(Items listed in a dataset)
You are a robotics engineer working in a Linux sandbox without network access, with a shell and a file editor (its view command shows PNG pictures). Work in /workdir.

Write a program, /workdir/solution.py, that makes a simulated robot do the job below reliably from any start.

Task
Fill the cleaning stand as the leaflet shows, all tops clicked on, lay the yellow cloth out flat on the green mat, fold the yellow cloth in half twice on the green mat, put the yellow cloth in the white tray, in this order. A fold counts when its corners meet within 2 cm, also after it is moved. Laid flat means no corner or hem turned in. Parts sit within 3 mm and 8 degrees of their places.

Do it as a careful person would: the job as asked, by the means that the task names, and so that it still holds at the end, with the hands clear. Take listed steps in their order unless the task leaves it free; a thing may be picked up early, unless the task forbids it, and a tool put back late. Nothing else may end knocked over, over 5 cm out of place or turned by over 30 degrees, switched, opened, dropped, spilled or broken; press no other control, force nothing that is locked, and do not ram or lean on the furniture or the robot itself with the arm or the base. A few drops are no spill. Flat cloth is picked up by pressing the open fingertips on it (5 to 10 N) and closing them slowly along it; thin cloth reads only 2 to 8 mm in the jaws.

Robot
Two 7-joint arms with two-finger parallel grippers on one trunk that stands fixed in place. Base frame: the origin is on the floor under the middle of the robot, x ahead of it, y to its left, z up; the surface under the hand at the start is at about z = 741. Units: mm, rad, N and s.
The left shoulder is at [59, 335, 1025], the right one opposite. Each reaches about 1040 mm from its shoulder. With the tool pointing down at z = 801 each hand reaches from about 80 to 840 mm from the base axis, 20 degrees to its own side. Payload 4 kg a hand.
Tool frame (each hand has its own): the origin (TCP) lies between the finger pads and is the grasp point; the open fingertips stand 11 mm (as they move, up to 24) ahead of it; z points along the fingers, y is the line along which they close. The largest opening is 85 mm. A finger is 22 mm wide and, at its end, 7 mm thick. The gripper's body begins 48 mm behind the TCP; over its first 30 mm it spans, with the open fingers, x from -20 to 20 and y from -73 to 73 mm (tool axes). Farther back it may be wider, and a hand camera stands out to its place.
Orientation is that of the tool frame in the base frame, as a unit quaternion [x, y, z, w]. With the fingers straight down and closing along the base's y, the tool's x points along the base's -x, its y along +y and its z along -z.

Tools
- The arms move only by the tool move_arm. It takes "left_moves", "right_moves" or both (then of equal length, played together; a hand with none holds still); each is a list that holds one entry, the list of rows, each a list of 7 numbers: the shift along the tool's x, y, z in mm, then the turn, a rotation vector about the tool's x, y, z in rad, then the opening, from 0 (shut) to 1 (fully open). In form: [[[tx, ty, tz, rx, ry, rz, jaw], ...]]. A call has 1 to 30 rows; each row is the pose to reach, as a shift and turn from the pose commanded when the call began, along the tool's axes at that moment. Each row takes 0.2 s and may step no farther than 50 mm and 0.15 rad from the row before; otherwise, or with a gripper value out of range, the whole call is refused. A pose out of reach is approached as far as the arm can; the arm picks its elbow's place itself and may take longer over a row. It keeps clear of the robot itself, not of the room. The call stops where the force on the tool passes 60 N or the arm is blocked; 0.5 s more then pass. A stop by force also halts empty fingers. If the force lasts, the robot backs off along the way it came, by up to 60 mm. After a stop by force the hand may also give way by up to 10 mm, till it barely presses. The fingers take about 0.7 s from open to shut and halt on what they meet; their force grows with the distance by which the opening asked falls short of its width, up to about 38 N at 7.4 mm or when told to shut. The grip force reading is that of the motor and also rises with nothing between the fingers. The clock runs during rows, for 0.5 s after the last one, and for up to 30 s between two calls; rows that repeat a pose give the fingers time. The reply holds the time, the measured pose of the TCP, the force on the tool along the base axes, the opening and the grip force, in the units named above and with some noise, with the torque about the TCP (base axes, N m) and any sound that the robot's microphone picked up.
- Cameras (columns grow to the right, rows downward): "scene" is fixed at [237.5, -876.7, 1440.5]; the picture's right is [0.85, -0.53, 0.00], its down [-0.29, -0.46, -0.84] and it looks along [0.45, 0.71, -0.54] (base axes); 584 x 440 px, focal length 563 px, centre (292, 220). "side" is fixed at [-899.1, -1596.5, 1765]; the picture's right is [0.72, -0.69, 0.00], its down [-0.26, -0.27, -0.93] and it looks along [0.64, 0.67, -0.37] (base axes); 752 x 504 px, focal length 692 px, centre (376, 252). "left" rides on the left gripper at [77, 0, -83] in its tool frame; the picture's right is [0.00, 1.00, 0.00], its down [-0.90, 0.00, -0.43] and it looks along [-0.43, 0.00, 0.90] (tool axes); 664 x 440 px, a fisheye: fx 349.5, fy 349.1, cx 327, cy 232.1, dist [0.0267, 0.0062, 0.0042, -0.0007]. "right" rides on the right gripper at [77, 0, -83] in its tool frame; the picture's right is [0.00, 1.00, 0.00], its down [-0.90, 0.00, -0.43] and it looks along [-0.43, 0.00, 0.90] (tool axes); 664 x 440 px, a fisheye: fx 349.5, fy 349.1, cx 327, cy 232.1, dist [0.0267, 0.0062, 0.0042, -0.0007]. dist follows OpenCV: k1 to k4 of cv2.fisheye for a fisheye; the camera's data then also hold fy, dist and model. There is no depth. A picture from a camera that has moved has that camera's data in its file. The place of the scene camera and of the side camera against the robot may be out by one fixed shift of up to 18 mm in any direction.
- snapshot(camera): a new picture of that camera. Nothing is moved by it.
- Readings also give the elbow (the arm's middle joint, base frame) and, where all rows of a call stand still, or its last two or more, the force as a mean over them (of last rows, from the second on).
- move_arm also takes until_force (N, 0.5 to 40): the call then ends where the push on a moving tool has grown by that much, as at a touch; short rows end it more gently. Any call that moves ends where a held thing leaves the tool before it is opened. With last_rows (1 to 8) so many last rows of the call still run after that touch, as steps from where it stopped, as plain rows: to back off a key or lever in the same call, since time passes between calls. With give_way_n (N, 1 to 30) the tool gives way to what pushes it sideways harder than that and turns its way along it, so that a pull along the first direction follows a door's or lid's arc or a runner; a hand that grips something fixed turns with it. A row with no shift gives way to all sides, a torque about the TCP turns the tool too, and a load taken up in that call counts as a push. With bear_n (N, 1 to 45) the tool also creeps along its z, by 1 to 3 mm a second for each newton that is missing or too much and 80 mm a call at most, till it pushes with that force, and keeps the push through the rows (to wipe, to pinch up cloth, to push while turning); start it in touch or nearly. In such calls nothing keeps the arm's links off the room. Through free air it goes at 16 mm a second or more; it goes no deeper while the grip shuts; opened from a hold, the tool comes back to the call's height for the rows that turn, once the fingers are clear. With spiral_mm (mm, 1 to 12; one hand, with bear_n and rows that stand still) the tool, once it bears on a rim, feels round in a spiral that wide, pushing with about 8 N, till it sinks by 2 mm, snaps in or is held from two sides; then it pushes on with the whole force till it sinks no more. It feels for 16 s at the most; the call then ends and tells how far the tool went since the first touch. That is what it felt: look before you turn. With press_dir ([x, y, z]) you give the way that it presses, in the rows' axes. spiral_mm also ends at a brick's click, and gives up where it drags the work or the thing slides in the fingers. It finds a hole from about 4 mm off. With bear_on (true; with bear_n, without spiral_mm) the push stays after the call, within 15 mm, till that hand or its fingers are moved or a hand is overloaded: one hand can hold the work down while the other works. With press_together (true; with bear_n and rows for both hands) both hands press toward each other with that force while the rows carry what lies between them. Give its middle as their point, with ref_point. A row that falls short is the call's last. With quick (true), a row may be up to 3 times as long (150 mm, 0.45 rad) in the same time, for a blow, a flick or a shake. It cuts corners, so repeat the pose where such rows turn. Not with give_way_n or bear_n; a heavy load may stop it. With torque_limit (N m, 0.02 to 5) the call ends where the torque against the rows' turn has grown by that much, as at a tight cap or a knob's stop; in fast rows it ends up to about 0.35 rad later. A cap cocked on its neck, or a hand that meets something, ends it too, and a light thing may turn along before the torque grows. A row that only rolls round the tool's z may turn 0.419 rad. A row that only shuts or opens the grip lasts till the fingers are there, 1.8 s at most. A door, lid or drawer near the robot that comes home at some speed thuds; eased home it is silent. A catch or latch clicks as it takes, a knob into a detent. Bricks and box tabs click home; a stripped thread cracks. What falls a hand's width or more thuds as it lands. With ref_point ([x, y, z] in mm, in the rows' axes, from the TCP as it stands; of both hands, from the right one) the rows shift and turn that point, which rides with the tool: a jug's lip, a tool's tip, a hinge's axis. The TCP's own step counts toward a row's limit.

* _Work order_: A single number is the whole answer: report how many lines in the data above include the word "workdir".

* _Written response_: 2